Honda: Not Concerned Whether Overtaken By Nissan
Although last year Honda delivered 100,000 more units in the U.S. than Nissan, this year Nissan is ahead of its Japanese rival, selling 201,226 units through February vs. Honda’s 182,676.
March 9, 2015
MIAMI BEACH, FL – Nissan has made no effort to conceal its desire to overtake Honda in annual sales in the U.S.
But a top Honda official is not bothered by the bluster coming from its competitor.
“They say that all the time, and the reality is the salesperson in me likes to be No.1 at what we do, and what I do. But our definition of No.1 is different than Nissan’s definition,” Jeff Conrad, group vice president-Honda Div. at American Honda tells WardsAuto in a recent interview here.
While the Nissan brand tops Honda in most global markets, the ranking is reversed in the U.S., where Honda has been the No.2 Japanese marque behind Toyota, and Nissan is the third-best-selling Japanese brand.
Although last year Honda delivered 100,000 more units in the U.S. than Nissan, 1.37 million to Nissan’s 1.27 million, this year Nissan is ahead of its Japanese rival, selling 201,226 units through February vs. Honda’s 182,676.
Conrad says Honda’s definition of success is being No.1 in retail sales.
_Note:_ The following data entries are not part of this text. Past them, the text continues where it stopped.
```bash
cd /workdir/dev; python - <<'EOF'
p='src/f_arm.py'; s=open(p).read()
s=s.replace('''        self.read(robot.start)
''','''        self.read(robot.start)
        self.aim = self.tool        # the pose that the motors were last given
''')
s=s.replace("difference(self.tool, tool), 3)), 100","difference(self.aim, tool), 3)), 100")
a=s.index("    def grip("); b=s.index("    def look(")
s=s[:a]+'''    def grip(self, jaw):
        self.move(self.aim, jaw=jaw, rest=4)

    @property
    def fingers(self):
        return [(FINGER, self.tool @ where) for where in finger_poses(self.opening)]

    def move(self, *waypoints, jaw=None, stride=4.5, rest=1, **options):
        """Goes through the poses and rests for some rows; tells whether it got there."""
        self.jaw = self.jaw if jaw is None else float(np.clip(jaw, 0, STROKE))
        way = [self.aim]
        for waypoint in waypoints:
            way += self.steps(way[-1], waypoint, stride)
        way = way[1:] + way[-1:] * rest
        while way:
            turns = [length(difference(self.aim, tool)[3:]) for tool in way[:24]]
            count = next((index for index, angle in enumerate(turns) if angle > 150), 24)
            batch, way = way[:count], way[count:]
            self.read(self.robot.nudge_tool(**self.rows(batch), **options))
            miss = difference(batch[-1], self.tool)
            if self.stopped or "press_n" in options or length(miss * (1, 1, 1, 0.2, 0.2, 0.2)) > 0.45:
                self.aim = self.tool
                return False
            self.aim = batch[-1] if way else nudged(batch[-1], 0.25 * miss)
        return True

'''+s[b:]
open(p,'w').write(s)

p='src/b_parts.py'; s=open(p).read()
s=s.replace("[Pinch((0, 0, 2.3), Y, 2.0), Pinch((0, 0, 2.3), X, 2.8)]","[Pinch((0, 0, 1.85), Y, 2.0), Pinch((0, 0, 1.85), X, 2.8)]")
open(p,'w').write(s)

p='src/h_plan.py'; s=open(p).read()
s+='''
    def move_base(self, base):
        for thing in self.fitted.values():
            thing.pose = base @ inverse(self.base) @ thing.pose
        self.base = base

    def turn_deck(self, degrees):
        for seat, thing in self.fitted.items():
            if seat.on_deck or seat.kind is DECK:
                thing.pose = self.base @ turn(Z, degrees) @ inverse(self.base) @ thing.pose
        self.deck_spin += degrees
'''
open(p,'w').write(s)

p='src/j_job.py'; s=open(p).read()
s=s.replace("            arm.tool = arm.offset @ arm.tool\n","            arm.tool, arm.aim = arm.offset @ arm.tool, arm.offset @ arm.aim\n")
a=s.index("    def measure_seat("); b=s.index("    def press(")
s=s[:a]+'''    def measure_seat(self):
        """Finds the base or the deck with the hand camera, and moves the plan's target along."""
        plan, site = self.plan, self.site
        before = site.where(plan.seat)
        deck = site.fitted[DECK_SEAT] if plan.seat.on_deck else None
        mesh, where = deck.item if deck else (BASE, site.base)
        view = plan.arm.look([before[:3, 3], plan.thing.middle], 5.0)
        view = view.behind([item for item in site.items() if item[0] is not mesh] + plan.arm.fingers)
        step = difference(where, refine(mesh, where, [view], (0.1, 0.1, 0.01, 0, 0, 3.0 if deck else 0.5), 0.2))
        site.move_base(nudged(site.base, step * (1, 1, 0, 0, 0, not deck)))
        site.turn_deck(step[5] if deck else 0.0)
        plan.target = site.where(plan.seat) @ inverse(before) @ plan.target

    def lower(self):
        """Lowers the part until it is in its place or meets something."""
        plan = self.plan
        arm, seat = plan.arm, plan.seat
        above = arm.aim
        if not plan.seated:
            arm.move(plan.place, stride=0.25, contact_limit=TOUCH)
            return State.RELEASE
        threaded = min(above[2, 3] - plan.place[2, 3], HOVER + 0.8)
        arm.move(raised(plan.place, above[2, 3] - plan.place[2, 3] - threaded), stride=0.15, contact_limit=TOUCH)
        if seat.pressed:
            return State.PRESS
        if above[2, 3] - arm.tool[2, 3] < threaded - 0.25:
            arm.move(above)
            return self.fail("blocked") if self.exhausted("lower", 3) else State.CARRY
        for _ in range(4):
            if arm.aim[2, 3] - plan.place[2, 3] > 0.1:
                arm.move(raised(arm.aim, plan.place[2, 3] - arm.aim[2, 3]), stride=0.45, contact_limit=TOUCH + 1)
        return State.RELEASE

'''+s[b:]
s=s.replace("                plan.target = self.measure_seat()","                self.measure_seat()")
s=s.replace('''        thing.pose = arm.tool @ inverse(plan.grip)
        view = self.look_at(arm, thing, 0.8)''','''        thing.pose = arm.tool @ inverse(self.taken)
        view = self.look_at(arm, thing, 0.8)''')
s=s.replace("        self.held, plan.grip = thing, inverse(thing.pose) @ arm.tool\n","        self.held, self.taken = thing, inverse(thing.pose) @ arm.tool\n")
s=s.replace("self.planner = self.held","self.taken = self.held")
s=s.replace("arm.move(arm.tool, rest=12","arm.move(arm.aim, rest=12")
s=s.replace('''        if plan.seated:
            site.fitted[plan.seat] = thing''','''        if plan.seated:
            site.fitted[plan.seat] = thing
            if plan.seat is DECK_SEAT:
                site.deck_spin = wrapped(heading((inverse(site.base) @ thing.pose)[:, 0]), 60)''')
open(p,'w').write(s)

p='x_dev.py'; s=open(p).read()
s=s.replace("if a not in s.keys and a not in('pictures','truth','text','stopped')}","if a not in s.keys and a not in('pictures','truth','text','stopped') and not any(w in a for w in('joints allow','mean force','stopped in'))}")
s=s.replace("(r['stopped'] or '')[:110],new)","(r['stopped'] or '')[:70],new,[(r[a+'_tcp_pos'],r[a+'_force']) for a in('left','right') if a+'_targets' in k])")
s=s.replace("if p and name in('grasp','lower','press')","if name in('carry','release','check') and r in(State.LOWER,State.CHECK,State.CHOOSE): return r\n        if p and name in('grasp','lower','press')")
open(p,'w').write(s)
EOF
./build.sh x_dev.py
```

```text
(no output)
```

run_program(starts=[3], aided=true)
Although it isn’t as an entire brand (that honor goes to Toyota in the U.S.), it is in the segments of compact car, midsize sedan and CUV, and minivan.
“We want to be No.1 in retail, and we’re pretty pleased because for the last two years in a row we were No.1 in retail sales in the segments of Civic, Accord, CR-V (and) Odyssey,” he says.
Nissan officials point to the brand’s participation in the fullsize-pickup segment in the U.S. as the reason it should be able to overtake Honda annually.
Nissan hopes the new Titan will raise its share of the large-pickup segment to 5%, from 1% currently, equivalent to roughly 100,000 annual deliveries of the truck.
Honda doesn’t have a fullsize pickup, but its Ridgeline does compete with the Nissan Frontier in the midsize-pickup segment.
Yet, Nissan’s Frontier outsells the Ridgeline by a wide margin, with 2014 sales of 74,323 vs. 13,389.
Conrad implies Nissan is able to get a leg up on Honda because it sells to fleets and has lengthier loan terms.
“We have never been in the fleet business. We’ve stood in front of our dealers year after year at our annual conventions and (vowed not to enter it),” Conrad says.
However, Honda dealers can sell to fleets, and the brand has calculated this has resulted in 1%-2% of its annual U.S. deliveries eventually winding up at daily rental companies or in government or corporate fleets.
“The fleet business is a very slippery slope,” Conrad says. “It can be real easy, it can be very seductive…but once you do it then you’re hungry for those numbers,” Conrad says.
Nissan rarely discusses its fleet sales, but in the past has pegged its U.S. fleet ratio in the 15%-20% range.
Of lengthier loan terms, Conrad says Honda avoids these too, so buyers won’t become locked into a purchase they can’t escape.
“A lot of competitors out there are financing (some) customers…30%, 40%, 50%, for 72 and 84 months. When does somebody want to trade? Around five years. So at that point in time they can’t, they really can’t.”
Nissan U.S. sales chief Fred Diaz told WardsAuto in December the automaker does loans in excess of 60 months only “in very certain cases, with people that have the wherewithal and the credit score to be able to have that kind of a longer-term loan.”
Diaz said Nissan keeps lengthy loan periods to a “very small number” of the total loans it approves, and called long-range financing a possible “danger point” for the brand.